4本の雄しべは手前の2本が長く、奥の2本は短い。黄色いのは苞葉。
シロバナヘビイチゴ(バラ科)
白花蛇苺で蛇が食うイチゴと考えられたから。ストローベリーの仲間で、実はおいしい。蛇にだけ食べさせるのはもったいない。
ズミ(バラ科)
染(そ)みという意味で、その皮を染料に用いることから。
マタタビ(マタタビ科)
葉が白く変色し、遠くからでも目立つ。
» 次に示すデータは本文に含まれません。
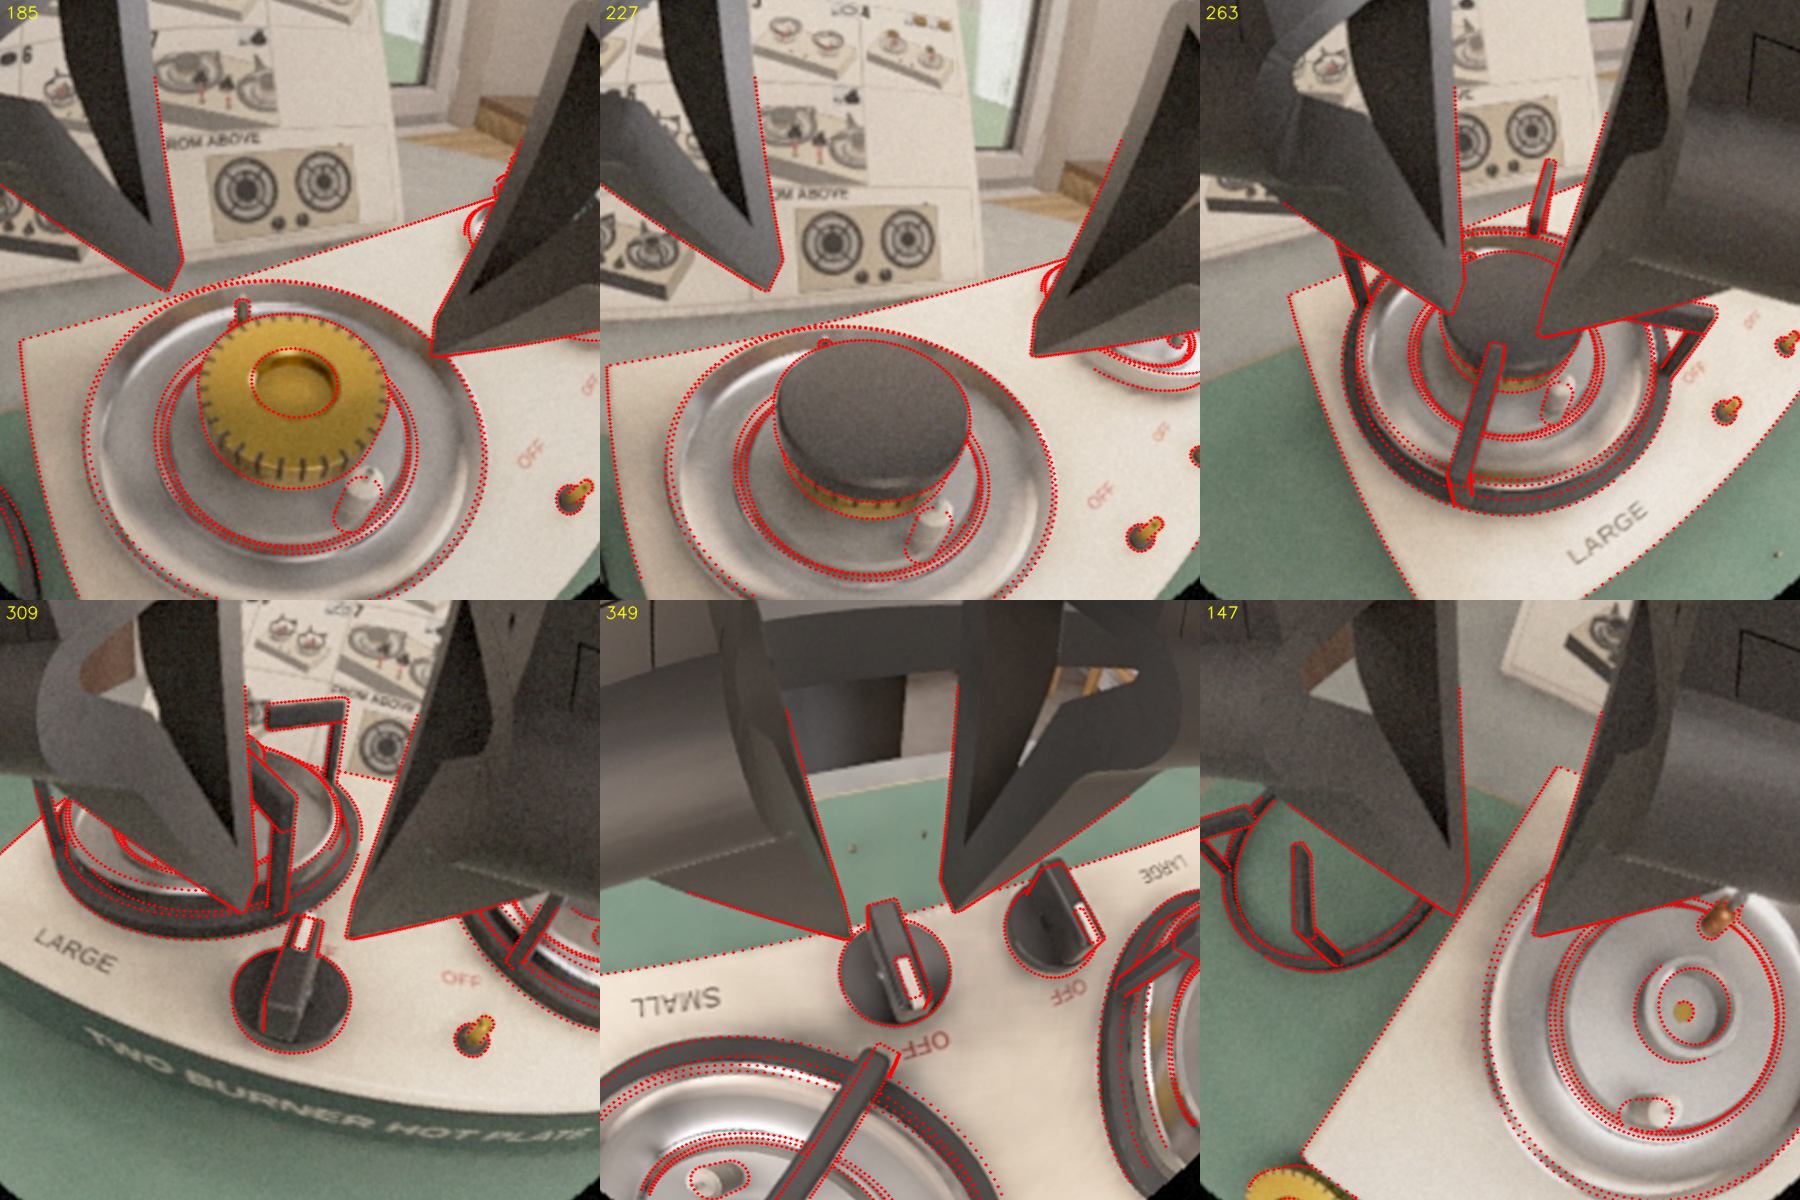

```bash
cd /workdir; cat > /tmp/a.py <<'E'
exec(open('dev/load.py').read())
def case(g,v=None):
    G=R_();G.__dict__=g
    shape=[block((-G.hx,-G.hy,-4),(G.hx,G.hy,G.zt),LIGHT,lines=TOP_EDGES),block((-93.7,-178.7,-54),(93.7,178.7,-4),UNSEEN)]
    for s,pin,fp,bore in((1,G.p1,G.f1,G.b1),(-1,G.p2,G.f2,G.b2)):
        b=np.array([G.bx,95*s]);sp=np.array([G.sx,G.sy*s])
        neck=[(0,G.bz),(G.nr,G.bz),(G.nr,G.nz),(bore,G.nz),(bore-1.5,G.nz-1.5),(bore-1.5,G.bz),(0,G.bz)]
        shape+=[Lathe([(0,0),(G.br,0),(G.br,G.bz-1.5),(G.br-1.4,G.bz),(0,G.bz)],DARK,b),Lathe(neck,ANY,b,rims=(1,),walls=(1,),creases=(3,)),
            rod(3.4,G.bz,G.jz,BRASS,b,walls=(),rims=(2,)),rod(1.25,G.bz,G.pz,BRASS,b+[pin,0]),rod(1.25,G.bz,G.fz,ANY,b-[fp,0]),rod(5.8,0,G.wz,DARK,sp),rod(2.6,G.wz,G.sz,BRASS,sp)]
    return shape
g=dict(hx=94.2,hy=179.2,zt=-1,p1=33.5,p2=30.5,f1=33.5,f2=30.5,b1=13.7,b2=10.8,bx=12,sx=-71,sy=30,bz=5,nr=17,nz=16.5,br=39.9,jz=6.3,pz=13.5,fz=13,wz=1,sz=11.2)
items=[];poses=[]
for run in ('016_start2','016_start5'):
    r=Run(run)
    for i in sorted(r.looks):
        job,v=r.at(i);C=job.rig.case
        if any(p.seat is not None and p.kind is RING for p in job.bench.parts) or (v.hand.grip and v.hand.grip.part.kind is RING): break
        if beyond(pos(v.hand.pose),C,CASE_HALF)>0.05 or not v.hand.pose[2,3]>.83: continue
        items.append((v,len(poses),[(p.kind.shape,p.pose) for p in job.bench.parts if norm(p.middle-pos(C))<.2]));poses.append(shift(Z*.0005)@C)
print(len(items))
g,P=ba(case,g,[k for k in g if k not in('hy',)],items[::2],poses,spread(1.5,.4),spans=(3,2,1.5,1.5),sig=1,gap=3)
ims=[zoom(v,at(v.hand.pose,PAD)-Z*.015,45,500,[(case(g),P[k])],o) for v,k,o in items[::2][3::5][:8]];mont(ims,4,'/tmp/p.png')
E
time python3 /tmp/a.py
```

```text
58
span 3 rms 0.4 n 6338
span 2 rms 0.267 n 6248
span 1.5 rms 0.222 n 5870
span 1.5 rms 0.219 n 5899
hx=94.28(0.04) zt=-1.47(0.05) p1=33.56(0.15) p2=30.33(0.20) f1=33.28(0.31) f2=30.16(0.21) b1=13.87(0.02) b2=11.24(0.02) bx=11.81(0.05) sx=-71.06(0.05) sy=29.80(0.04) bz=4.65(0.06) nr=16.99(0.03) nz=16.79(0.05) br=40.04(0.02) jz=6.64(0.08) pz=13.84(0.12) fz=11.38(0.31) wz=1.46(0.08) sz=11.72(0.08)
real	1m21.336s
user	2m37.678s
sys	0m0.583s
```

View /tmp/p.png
花に色があるのは昆虫を呼ぶためだといわれるが、葉の色でもそれはできそうだ。しかし、葉に蜜は出ないので蜜の出る花も用意している。
ミズキ(ミズキ科)
水木で水分の多い木だから。葉の葉脈(水を通す道管)が力強い感じ。
コミネカエデ(ムクロジ科)
高山に生える峰楓に似てるが、花も実も小さいから 小峰楓。旧分類はカエデ科。
ササバギンラン(ラン科)
笹葉銀蘭で葉が笹のように細長く、白い花を銀に例えたもの。花の下につく葉のようなものを苞葉(又は苞)というが、花穂より長いのが特徴。ギンランでは短くて目立たない。